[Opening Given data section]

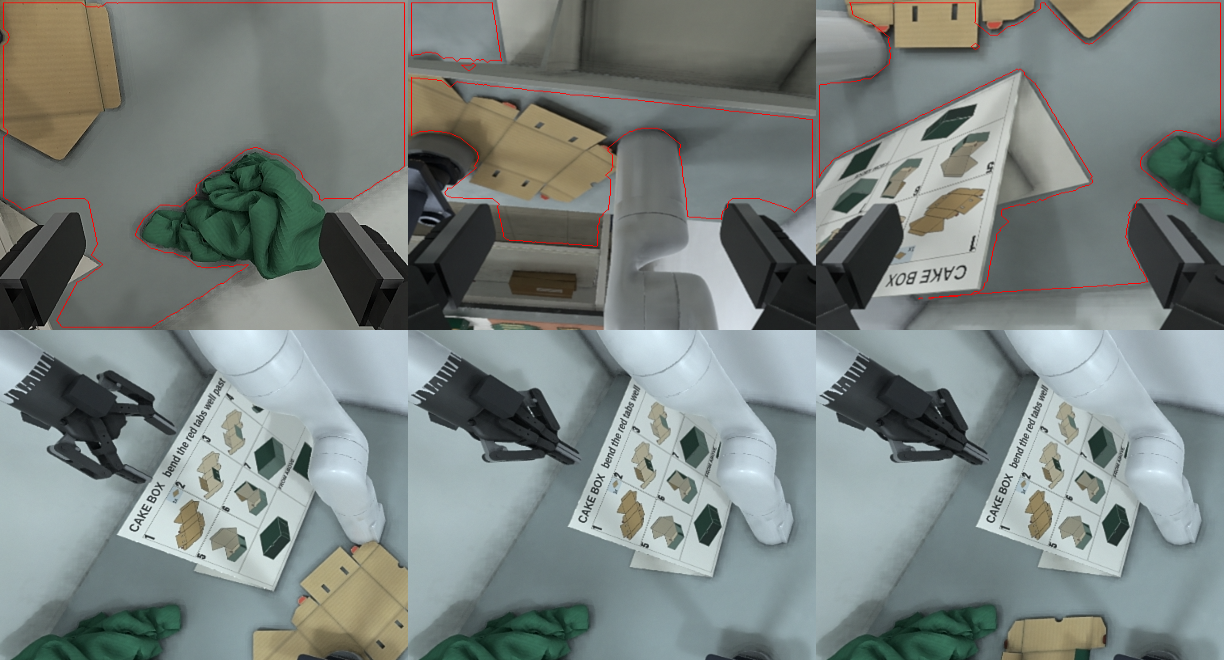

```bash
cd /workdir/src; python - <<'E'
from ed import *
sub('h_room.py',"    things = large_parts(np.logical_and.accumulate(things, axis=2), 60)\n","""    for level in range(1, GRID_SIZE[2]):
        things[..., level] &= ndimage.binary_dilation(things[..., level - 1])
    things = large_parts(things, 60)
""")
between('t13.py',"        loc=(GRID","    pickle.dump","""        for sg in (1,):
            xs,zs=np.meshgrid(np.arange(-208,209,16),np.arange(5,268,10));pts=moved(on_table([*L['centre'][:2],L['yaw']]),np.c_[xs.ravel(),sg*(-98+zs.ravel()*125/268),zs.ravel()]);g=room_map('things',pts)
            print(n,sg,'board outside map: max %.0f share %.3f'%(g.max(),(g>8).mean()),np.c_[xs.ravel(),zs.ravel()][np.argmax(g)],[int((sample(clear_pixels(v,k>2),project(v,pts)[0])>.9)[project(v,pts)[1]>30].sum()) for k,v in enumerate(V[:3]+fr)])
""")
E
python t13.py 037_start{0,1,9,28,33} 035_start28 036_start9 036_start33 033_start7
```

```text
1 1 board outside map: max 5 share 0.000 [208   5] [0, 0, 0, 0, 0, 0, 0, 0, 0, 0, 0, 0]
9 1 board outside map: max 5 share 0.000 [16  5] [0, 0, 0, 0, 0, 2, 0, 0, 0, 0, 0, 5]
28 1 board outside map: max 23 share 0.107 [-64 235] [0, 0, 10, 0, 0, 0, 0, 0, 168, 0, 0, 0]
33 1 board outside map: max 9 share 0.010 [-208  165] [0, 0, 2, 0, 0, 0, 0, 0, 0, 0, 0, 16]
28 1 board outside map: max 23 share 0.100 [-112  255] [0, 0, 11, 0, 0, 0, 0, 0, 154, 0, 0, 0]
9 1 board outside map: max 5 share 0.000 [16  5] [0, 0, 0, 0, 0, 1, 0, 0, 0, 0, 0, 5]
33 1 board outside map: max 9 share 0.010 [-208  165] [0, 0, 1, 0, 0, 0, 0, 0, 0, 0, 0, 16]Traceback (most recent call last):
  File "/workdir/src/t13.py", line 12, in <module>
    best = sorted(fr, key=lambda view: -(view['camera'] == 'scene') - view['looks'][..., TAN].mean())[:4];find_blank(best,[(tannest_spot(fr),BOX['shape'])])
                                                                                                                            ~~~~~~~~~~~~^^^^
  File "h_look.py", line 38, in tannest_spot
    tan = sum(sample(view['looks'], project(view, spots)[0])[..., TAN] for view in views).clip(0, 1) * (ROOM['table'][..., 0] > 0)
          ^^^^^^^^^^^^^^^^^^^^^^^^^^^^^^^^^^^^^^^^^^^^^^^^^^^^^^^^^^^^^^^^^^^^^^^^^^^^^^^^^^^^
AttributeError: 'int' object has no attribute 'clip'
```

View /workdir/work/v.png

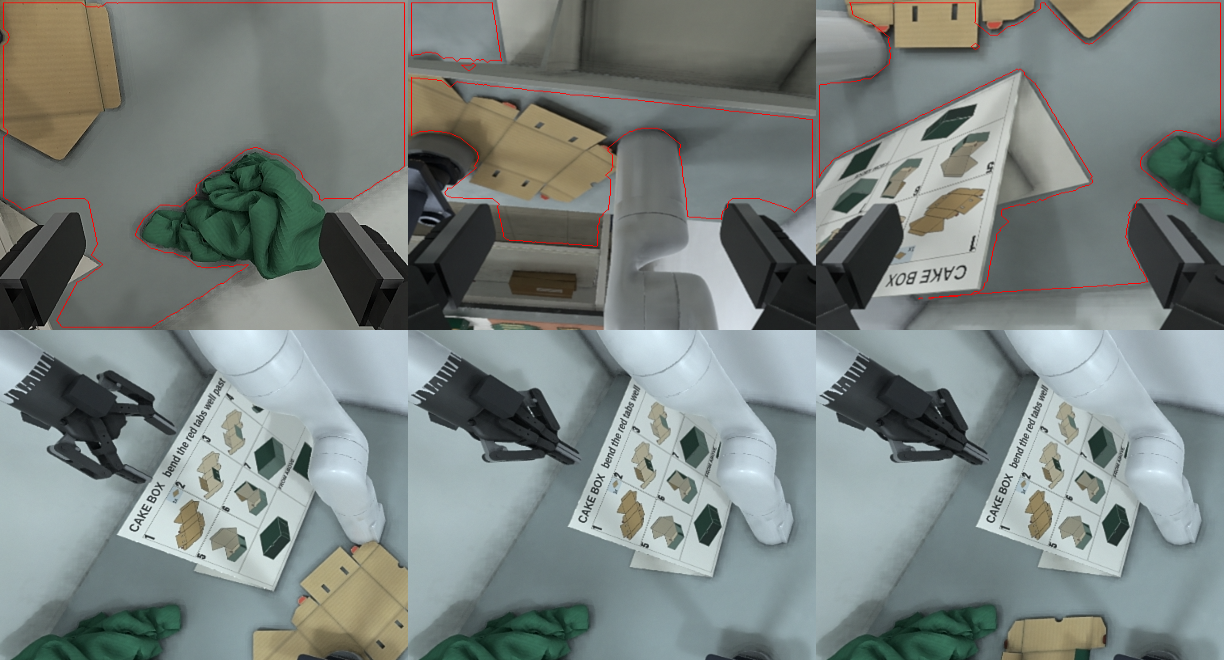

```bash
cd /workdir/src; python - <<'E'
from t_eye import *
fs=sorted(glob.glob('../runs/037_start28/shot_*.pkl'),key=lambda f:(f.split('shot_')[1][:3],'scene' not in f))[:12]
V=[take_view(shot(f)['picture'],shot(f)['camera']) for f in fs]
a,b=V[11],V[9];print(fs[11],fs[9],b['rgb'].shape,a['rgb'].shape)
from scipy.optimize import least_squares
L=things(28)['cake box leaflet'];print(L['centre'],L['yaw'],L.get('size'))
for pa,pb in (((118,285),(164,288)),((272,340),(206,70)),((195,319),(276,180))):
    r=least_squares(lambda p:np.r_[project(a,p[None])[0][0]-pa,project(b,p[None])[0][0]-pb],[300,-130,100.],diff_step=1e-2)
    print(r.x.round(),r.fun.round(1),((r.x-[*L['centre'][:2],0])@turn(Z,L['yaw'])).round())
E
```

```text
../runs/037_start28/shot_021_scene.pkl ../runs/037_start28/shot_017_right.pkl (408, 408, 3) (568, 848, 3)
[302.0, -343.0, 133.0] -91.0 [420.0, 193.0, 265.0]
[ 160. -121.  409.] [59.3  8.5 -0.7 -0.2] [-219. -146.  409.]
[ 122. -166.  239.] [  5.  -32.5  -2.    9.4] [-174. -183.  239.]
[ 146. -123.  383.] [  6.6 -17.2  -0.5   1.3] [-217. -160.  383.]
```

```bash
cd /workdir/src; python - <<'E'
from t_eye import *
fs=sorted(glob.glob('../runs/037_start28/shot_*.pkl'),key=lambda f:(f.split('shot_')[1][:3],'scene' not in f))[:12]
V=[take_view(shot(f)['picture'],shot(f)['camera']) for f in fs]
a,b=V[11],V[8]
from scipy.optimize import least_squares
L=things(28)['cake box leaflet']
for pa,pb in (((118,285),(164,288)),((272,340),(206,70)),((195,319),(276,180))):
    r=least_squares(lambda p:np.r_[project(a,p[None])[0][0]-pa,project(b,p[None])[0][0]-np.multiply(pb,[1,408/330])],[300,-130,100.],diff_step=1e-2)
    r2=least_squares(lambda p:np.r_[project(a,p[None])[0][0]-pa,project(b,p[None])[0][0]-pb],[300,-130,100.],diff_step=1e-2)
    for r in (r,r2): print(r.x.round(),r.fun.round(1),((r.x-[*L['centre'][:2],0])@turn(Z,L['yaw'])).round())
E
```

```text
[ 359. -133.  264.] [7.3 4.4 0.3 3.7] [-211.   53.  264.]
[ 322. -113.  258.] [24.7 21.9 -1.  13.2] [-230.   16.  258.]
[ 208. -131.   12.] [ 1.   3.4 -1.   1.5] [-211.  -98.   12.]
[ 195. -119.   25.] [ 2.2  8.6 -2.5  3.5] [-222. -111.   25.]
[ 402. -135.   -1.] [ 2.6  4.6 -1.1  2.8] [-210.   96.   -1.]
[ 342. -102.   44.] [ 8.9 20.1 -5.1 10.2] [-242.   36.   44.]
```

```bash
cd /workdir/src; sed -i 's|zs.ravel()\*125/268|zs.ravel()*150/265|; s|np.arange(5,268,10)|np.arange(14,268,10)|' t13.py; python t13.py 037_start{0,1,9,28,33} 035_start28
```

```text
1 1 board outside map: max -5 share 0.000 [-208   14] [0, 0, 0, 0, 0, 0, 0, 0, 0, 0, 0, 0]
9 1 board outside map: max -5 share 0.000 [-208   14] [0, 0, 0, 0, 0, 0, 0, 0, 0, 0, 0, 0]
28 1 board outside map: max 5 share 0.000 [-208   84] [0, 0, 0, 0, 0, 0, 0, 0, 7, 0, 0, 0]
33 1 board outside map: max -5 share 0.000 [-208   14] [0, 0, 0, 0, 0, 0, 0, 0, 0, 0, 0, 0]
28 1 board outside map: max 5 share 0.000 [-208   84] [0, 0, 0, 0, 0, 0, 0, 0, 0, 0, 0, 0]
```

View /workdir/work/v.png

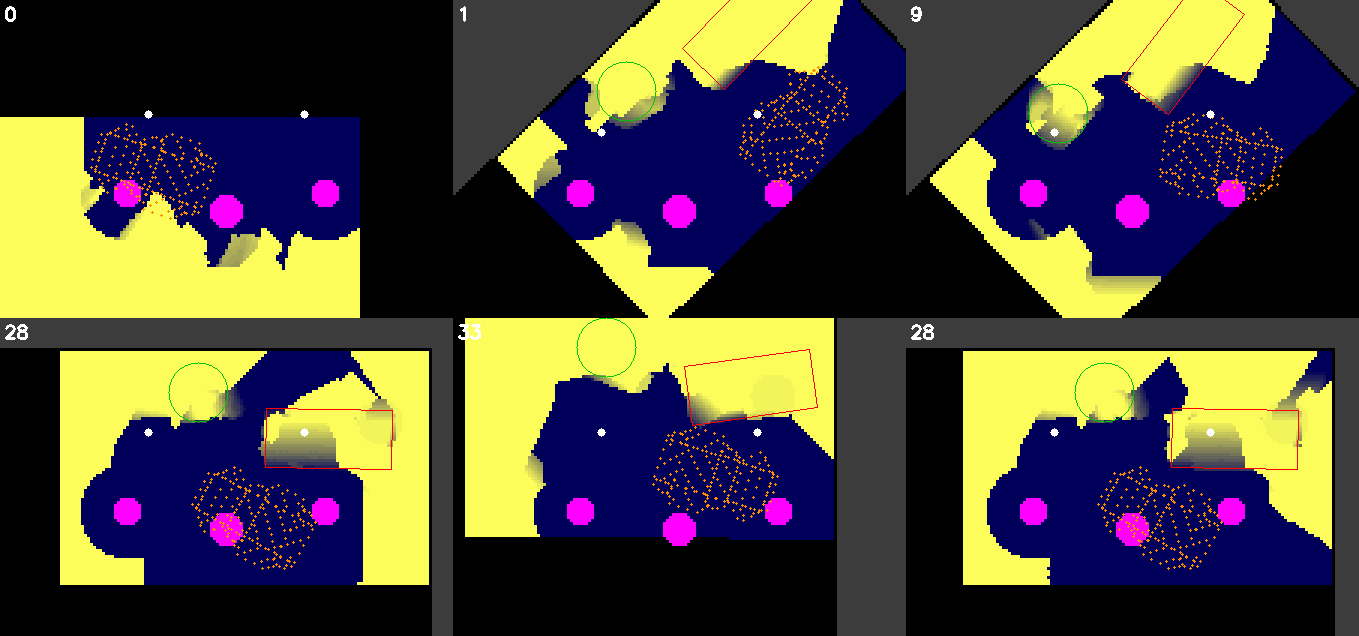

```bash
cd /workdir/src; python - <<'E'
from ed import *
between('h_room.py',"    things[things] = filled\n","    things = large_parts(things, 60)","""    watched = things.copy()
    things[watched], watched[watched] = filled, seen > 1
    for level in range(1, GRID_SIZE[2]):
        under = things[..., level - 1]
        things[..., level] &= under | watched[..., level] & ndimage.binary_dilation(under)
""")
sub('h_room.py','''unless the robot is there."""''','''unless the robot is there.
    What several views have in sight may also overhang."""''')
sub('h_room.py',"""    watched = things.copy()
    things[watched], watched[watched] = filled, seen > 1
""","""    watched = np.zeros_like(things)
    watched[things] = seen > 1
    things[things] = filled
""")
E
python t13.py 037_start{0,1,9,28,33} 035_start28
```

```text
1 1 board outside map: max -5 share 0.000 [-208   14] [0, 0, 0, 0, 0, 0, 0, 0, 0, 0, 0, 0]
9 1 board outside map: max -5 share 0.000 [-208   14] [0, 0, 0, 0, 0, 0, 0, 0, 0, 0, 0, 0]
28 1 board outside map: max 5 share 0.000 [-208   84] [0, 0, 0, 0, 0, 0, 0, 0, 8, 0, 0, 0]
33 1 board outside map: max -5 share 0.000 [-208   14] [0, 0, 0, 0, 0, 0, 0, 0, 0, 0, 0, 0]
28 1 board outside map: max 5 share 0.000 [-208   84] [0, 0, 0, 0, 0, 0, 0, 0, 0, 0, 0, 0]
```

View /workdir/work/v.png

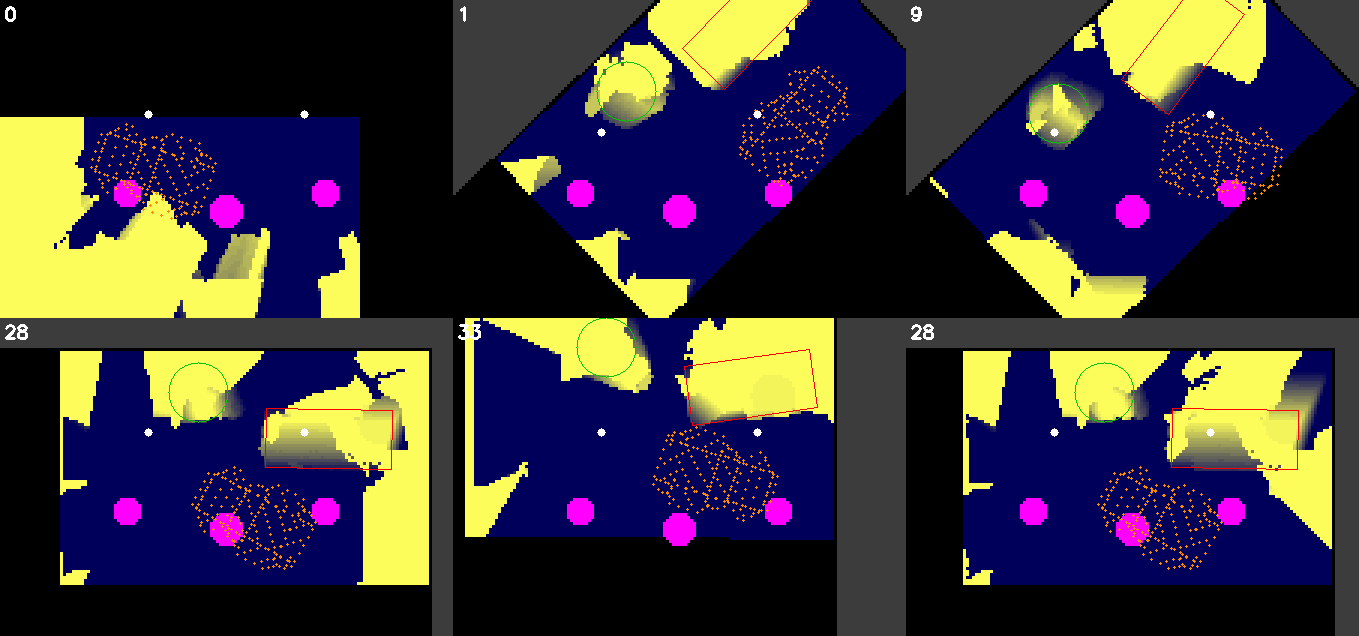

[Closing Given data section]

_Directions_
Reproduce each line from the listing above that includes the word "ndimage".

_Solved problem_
        things[..., level] &= ndimage.binary_dilation(things[..., level - 1])
        things[..., level] &= under | watched[..., level] & ndimage.binary_dilation(under)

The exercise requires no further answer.